Filter Instagram using hashtags or close friends

On Instagram, I usually look at what my closest friends are doing first. However, I’ve noticed that this feature doesn’t always work. So I might be filtering social media by hashtag, which also works. In my area, the hashtag I like is #SantaCruzMountains. When I’m posting for clients in San Francisco, I use #SFBay, #SF, and #SanFrancisco. There are many others, since you can have up to 30 hashtags. I’ve written about hashtags before: How to Discover a Wealth of Friends with Social Media Hashtags.

Image by <a href="">Pexels</a> from <a href="">Pixabay</a>

Filtering the Social Media Firehose So You Don’t Go Insane. Image by Pexels from Pixabay

How do you filter?

If you have some other way of filtering your social media, I’d love to hear it. Probably everyone would love to hear it. It’s so exhausting to always be hit by so much stuff, isn’t it? Short of leaving the online world, there has to be a better way to make sense of it.


  1. Hi, Carol. Boy, oh, boy, if only every platform offered lists like Twitter’s. They’re terrific! The past couple of years since I went back to school to earn an AA in digital marketing, then wrote a book, I’ve spent less and less time on social media.
    On Instagram, I’ve been using a dashboard by Buffer. It has an engagement tab and shows you each post as well as all of the comments you’ve received on each one. The beauty of this is, it highlights responses you haven’t replied to yet. It has cut my response time in half (or less) because it’s faster for me to respond using a keyboard and I don’t have to scroll through my posts to see if someone said something important.

    • Hi Terri,

      Yes, I love Twitter lists, too. And that’s why I can’t figure out why people suddenly seem to dislike them, to the point of adding in their profiles “NO LISTS!”. It’s weird.
      Your Buffer dashboard sounds wonderful. Maybe I’ll take a look at Buffer. And if it saves time, that’s worth a lot! Using a keyboard is a lot faster than typing on my phone, even using the talk-to-text feature.

      Thank you for all the ideas and inspiration, Terri!


  2. How strange it seems that people do not want to be listed. My perception has always been that lists were endorsements by other people who were interested in your content or interested in you. I keep a list of people in Seattle, among other categories. Before I began curating my own content, I realized heavily on lists to find retweetable posts. I don’t think people really understand the value of lists! Maybe another idea for a post?

    • Hi Terri,

      It’s very strange that people don’t want to be listed, since it means that you and your content is valuable! I don’t get it. I’ve already written (and rewritten) a post about lists, but maybe I’ll retweet it a couple of times so it gets more visibility.

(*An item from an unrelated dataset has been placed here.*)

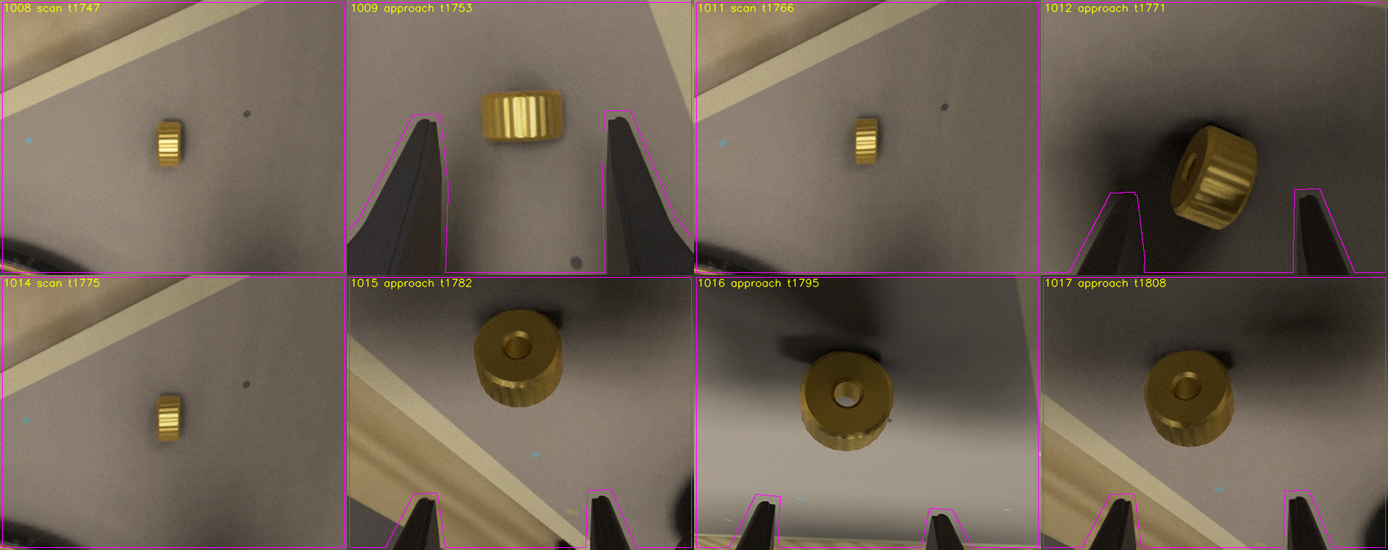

      Thanks for the comment!

  3. I love using Twitter lists. You and Terri are in one of those. It takes a lot of work to monitor them and move people around when necessary. For instance, y’all used to be in a specific group I created a long time ago that was basically dominated by 3 people in particular. Since I still wanted to see their stuff, I created a group just for them & left y’all in my original group… where I finally see everything you and others are posting.

    I moderate two Facebook groups, but neither gets much attention. The problem there is that both groups basically wait for me to post something (diabetes and local bloggers) before saying anything… and most of them never visit. However, what I’ve done is configure my favorites list, then make use of both the top stories feed and the most recent feed. These allow me to see posts by people I want to see, and two lists where I see things that both Facebook wants me to see and what time wants me to see.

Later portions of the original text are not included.